Meet Dedi Felman

You may not know this, but one of the interesting things about LAPPG is that it is not just for post production professionals. Case in point, we’d like to introduce you to the super talented writer turned director, Dedi Felman, who has been a longtime LAPPG member. We spoke with Dedi about how she got interested in directing, what her experience was like winning some prestigious and exciting fellowships, and why she joined LAPPG.

Los Angeles Post Production Group: Thank you so much for sharing your time with us. Can you tell us about your work as a writer and how you  got interested in filmmaking?

Dedi Felman: I’ve spent my entire life working in story and with storytellers. I just happened to spend the first part of it in the publishing industry, eventually as a senior editor at Simon & Schuster.

I’ve always loved filmmaking. My Dad and I used to go to the movies together. He was deeply emotional yet also very Silent Generation. Getting him talk about his trauma-filled past was impossible. Yet, the movies opened him up. We’d see a film, then spend hours discussing the characters’ choices and dilemmas. As an immigrant, he also loved picking apart even the biggest summer blockbuster for what we could learn from it about American culture. The movies became our way to communicate, to assimilate, and an indestructible bond.

At university, I’d skip whatever I was supposed to be working on to attend the weekly auteur film series. I adored Scorsese—how he captured the sounds and silences of his deeply emotional NY tribe, including their rage, anger, humiliation—and love. Spike Lee also knocked me off my feet. His trailblazing, stylized storytelling in Do the Right Thing brought the streets alive. In full color. His stories were uproarious and pointed; and you couldn’t look away. And then there was Hitchcock, the master. I toted that Hitchcock / Truffaut book everywhere!

So, I did have this vague idea what directors did. But I knew no one in the industry. And back then, a career as a female writer/director just didn’t seem truly viable. So, I shelved that thought and went off to publishing.

LAPPG: I understand you were part of the inaugural class of the HBO Access Writing Fellowship. How did that come about and what did you learn from that experience?

DF: It was an incredible experience. It was effing HBO (can I say that?!)
Kelly Edwards, an ultra-wise, gifted woman was our mentor. (Read her book, The Executive Chair, if you want to share in her wisdom.) HBO’s top writers, directors, and development folk all gave us advice, which was thrilling. But it was a most unexpected meeting that changed my life. Two of my fellow fellows had arranged to meet Jay Roewe, HBO’s head of production. Game of Thrones was going full throttle then, but Jay generously made time for us. At first, I was honestly a bit baffled. Why were we there? We were writers, not filmmakers. But when, after over an hour of some of the best advice I’ve ever received, Jay told us that if we ever wanted to write for HBO, we needed to understand production, a light bulb went off. I wanted to know what the best filmmakers knew. I wanted to learn production. And I wanted to direct. There it was. The path I’d always dreamed of.
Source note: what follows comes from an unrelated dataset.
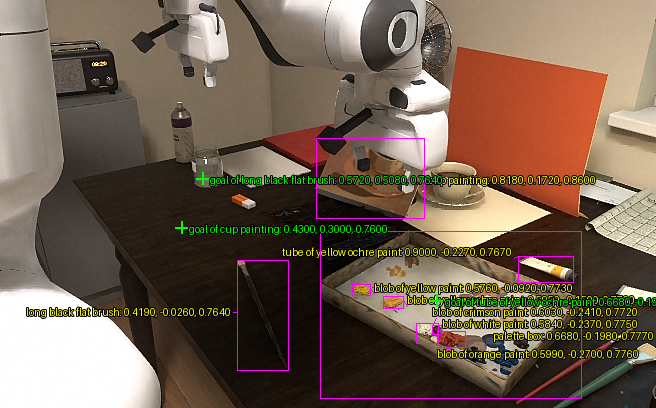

I immediately signed up for a UCLA extension course in directing and Adrienne Weiss’s invaluable course on Directing Actors. I was going to do this. Come hell or high water.

LAPPG: What is your favorite part of the directing process?

DF: That’s like asking a parent to identify their favorite child! I cannot choose. I love every piece of the process from pre-pro to post. Being able to collaborate with so many talented, creative artists at every stage, is exactly where the joy of directing lies. I’m currently shadowing a friend on a treatment process and learning how 3D artists, illustrators, and designers collab to create the visual language for cinematically intriguing, unique worlds—and it’s been mindblowing.

smaller Dedi Felman directing Katherine Lee McEwan in AmHoller copy
Dedi Felman directing Katherine Lee McEwan in AmHoller

I love working with my cinematographer(s) to figure out how to frame and tell the story. My DP is my true partner and collaborator at every step. The actors bring all the magic. They also have highly honed bullshit detectors and always help me identify the truthful and untruthful moments. I’m simply in awe of their ability to completely inhabit their characters—and to give us different, brilliant options that allow us to truly feel all the feelings. I always wish I had more money for my production and costume designers, but have marveled at their ability to create rich, believable worlds from next-to-nothing. And I love working with everyone on set from AD to gaffer et al, to create this incredibly special world that we get to step into and live in for all too brief moments. Working with stunt coordinators and grips and Steadicam ops to inject movement and action is its own special joy. And well, I’m not going to tell a post person such as yourself anything new about just how crucial what they do is. Or how they save our stories from dying on screen. But they do. And it’s awe-inspiring. Like when my editor brings me a cut with elements or a solution I never even dreamed of and I’m like, damn, THAT. That wasn’t what was in my head, but THAT is it. Or the composer dreams up a motif for a character that perfectly suits them. Or the sound designer changes the whole feel of a scene for the better by supplying that perfect missing sound. And our incredibly talented colorist just makes the whole thing POP with their painting. Etc, etc. (And this isn’t even everyone!) Collaborating with every single person in the filmmaking process is beyond exciting.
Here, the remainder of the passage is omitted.